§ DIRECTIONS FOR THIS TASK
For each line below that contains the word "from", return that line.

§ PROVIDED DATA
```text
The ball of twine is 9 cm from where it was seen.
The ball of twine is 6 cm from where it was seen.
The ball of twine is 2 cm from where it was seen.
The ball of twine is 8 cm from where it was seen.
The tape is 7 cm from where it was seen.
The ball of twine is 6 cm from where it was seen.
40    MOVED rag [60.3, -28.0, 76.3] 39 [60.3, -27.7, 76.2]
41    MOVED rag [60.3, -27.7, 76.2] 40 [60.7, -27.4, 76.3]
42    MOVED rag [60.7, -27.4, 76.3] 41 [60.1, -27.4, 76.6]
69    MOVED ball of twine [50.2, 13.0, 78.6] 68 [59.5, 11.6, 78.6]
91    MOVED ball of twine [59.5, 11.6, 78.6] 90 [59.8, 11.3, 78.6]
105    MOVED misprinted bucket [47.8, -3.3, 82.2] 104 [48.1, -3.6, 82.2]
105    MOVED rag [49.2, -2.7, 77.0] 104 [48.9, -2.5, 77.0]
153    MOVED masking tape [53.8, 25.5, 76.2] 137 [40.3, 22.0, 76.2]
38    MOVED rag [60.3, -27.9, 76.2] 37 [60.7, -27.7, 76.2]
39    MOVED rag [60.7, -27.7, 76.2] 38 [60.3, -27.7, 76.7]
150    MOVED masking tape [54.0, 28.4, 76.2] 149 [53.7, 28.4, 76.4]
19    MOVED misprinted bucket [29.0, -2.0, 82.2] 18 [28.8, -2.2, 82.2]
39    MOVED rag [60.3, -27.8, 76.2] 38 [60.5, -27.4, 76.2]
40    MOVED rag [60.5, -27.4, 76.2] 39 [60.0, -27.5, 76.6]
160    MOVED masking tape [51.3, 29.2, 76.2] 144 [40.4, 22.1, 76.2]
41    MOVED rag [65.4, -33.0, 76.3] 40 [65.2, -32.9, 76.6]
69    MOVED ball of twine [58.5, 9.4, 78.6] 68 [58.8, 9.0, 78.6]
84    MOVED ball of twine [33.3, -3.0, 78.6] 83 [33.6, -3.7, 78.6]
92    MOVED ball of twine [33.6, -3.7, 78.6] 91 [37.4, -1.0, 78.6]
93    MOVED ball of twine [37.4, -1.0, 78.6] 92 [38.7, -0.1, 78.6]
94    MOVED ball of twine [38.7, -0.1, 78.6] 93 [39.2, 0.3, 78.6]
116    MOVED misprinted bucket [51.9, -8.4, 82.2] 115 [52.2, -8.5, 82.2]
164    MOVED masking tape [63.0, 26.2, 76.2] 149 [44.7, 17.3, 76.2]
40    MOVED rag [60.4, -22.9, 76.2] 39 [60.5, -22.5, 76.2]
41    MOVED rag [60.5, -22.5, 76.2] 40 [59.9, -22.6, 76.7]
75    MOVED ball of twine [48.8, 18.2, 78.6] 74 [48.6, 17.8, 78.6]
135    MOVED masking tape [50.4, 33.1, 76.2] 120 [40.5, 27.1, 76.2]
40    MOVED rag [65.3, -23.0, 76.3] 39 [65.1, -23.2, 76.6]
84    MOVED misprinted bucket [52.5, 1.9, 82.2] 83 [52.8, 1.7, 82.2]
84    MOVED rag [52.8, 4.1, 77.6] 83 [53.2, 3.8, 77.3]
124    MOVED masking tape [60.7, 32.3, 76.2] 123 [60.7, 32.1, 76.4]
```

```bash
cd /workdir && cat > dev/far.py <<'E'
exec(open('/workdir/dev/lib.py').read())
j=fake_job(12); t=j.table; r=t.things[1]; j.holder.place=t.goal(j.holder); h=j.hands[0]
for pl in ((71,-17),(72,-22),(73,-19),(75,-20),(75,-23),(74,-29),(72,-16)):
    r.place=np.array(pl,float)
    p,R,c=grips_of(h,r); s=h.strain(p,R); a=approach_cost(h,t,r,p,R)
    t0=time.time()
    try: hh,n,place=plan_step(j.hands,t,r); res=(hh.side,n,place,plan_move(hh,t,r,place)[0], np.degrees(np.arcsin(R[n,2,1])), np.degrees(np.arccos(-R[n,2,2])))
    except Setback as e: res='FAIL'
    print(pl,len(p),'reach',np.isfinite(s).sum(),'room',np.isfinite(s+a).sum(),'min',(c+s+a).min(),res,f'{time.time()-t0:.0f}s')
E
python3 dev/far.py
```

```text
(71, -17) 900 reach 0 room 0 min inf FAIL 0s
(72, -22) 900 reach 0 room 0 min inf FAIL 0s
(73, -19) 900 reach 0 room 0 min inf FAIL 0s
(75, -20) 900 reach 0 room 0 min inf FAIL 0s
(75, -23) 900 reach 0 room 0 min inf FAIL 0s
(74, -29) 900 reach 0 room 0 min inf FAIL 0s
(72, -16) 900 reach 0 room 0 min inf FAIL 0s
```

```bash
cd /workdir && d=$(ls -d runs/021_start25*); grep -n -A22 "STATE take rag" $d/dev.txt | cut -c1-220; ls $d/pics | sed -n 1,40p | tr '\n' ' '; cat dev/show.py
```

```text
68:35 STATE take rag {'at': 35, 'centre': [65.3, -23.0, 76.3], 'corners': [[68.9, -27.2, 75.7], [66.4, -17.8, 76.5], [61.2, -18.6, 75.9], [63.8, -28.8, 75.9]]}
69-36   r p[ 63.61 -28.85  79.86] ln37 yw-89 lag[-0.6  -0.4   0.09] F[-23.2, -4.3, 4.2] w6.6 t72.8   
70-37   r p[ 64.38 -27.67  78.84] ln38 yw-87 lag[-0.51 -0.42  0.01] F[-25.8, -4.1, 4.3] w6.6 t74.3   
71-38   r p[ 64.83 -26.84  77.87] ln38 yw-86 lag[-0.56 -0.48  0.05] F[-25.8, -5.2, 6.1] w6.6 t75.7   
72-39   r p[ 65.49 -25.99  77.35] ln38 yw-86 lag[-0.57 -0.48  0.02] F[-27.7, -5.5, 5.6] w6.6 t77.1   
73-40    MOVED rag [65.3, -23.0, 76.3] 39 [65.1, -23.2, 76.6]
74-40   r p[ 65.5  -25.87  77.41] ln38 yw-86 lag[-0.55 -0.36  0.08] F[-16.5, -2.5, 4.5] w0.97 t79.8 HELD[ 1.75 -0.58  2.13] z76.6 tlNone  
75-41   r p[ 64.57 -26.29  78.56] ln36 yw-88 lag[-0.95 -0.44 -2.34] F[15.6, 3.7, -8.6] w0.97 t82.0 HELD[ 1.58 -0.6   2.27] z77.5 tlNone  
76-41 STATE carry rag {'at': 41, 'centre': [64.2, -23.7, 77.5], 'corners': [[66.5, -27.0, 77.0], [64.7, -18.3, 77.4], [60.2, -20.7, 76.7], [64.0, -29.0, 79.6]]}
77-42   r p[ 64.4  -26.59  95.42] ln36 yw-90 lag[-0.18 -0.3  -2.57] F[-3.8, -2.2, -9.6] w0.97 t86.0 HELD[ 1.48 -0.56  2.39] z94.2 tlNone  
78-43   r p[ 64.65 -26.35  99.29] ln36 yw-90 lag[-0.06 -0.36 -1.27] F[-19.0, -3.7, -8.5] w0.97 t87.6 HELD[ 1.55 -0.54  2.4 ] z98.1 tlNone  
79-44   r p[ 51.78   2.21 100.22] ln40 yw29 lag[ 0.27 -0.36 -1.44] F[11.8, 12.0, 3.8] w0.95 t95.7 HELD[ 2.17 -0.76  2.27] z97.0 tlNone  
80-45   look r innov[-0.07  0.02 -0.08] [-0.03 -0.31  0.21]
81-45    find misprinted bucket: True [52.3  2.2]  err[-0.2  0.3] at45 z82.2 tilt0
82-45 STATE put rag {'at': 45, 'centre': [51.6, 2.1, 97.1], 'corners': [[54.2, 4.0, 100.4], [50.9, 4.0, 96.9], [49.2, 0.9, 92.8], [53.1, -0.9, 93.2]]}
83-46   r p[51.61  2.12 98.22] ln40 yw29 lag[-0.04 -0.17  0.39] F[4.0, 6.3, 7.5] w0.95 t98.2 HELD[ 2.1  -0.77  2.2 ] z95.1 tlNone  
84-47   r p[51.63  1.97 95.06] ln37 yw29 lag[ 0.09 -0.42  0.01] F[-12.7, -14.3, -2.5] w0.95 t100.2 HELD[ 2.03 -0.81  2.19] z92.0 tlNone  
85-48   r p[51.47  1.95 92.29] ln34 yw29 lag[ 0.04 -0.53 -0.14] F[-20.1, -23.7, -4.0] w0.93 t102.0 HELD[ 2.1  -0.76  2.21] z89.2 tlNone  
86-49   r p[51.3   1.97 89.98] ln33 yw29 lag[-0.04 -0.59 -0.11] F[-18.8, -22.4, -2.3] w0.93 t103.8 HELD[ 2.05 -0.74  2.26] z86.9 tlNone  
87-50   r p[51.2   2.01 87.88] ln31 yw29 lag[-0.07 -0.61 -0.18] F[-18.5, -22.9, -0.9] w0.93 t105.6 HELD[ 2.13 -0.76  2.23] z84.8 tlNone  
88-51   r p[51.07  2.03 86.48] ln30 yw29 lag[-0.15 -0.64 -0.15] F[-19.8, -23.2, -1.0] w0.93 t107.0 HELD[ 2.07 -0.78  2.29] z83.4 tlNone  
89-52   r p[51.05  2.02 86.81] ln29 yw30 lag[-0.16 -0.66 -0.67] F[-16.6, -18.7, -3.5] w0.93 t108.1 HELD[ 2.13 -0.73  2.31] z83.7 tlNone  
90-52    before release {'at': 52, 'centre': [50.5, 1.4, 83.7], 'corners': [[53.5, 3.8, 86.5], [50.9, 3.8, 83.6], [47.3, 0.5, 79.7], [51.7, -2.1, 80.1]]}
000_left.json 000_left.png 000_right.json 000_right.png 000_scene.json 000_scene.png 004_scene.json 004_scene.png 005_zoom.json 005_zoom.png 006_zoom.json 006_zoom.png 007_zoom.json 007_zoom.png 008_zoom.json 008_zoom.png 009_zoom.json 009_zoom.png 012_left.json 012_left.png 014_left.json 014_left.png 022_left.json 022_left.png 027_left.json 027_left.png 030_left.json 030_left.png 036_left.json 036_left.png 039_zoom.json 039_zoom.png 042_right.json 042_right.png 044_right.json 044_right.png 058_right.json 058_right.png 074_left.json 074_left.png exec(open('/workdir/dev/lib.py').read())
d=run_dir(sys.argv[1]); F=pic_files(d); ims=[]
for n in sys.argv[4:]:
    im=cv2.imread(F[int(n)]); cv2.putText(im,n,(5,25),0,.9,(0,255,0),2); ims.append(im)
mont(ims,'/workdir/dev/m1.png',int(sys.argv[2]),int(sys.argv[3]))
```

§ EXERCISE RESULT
The ball of twine is 9 cm from where it was seen.
The ball of twine is 6 cm from where it was seen.
The ball of twine is 2 cm from where it was seen.
The ball of twine is 8 cm from where it was seen.
The tape is 7 cm from where it was seen.
The ball of twine is 6 cm from where it was seen.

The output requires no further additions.